- Growth Forecast: Dhanuka Agritech expects low double-digit growth for Q2 FY25 despite challenges from adverse weather conditions, which have affected pesticide application and sales.
- Full-Year Guidance: The company maintains its full-year growth guidance of 18-20% but anticipates a slight decrease in EBITDA margins for FY25.
- Share Buyback: Dhanuka Agritech has announced a ₹100 crore share buyback program at ₹2,000 per share, starting August 22, likely to be the last before new tax regulations in October.
- Financial Stability and Future Investments: With over ₹250 crore in cash, the company is well-capitalized and plans no immediate fundraising. Future investments, particularly in the Dahej plant, may hinge on a partnership with a Japanese company, with the plant expected to break even by FY27.
Dhanuka Agritech forecasts a low double-digit growth for the second quarter of FY25, despite facing adverse weather conditions.
Continuous rains and floods have hindered farmers’ ability to apply pesticides, impacting sales in August. Chairman Mahendra Kumar Dhanuka expressed hope for improved weather conditions to meet growth targets by the end of September.

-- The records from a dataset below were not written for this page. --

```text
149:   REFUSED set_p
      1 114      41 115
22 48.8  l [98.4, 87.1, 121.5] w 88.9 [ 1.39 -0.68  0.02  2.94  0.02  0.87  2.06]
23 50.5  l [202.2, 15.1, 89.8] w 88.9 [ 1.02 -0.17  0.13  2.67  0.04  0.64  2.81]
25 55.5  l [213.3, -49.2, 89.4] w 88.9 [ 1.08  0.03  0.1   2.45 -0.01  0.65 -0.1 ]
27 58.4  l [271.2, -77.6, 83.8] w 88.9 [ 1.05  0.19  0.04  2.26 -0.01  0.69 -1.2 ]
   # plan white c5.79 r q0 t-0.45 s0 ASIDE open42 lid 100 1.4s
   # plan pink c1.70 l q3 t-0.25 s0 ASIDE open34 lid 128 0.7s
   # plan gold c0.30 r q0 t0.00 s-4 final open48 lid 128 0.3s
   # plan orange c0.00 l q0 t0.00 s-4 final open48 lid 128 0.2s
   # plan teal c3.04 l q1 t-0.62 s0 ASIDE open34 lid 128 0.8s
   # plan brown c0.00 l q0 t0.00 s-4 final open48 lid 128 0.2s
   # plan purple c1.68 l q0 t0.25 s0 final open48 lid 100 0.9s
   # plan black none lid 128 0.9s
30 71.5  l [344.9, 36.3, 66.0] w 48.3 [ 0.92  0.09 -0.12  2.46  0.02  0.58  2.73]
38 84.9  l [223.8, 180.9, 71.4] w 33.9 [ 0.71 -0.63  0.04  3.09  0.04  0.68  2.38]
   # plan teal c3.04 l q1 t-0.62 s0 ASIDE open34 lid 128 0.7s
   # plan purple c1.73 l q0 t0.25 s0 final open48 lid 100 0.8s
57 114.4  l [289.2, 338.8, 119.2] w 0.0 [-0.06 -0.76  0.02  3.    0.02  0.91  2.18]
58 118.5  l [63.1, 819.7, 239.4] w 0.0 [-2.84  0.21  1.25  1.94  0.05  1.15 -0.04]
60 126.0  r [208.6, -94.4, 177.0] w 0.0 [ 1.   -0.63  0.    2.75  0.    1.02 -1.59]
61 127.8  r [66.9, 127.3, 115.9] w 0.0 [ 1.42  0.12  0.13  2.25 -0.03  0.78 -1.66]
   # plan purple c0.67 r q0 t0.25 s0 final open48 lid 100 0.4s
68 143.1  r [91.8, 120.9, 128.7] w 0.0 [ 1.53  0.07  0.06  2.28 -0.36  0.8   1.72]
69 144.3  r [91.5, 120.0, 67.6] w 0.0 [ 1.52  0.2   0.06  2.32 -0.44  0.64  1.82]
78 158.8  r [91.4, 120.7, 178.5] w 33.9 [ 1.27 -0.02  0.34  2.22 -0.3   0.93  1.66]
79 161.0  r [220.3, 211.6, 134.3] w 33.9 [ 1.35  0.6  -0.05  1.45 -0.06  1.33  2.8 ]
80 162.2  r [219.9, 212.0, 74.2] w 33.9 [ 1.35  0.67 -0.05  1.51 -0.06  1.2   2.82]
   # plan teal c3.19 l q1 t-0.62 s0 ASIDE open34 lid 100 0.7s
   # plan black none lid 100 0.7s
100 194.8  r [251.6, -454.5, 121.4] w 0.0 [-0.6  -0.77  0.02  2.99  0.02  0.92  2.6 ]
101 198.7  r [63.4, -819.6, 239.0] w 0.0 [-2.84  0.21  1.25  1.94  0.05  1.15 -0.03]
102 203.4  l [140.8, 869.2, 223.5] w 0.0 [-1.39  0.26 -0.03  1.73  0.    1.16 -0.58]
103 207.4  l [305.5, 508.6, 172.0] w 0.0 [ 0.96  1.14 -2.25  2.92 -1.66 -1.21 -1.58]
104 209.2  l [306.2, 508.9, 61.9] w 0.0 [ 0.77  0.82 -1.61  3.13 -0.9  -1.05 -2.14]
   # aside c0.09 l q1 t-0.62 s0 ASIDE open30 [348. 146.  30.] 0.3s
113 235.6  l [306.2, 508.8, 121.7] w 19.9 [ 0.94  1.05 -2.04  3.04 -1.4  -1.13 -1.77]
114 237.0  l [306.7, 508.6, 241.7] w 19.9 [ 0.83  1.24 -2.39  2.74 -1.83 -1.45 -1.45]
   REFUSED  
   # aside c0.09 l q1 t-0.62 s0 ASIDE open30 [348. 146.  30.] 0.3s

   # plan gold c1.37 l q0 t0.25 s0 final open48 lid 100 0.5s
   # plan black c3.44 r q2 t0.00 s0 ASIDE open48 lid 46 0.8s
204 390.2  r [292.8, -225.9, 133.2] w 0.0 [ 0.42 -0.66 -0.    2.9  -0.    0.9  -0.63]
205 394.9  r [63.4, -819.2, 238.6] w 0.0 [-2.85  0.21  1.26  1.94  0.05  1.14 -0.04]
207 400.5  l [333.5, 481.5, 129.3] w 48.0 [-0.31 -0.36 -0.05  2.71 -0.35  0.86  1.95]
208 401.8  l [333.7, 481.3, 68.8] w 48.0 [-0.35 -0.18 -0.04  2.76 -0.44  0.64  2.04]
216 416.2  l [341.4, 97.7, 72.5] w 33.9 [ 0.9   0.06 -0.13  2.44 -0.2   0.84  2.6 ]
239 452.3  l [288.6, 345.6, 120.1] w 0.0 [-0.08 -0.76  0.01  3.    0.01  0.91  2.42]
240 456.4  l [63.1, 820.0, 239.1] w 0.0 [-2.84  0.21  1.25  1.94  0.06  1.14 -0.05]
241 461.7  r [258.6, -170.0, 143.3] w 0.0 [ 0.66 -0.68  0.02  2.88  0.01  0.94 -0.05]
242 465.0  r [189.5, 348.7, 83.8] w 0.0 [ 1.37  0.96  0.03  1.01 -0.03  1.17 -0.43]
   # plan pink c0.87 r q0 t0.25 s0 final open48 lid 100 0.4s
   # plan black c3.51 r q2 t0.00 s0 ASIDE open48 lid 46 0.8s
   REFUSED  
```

The company has maintained its full-year growth guidance of 18-20% but expects a slight decline in EBITDA margins for FY25.
Additionally, Dhanuka Agritech has launched a ₹100 crore share buyback program at ₹2,000 per share, set to open on August 22. This buyback, approved on August 2, is anticipated to be the last before new tax regulations take effect in October.
With over ₹250 crore in cash, the company is well-capitalized and has no immediate fundraising plans.
Future investments, particularly in the Dahej plant, may depend on a potential partnership with a Japanese company. The Dahej plant is projected to break even by FY27.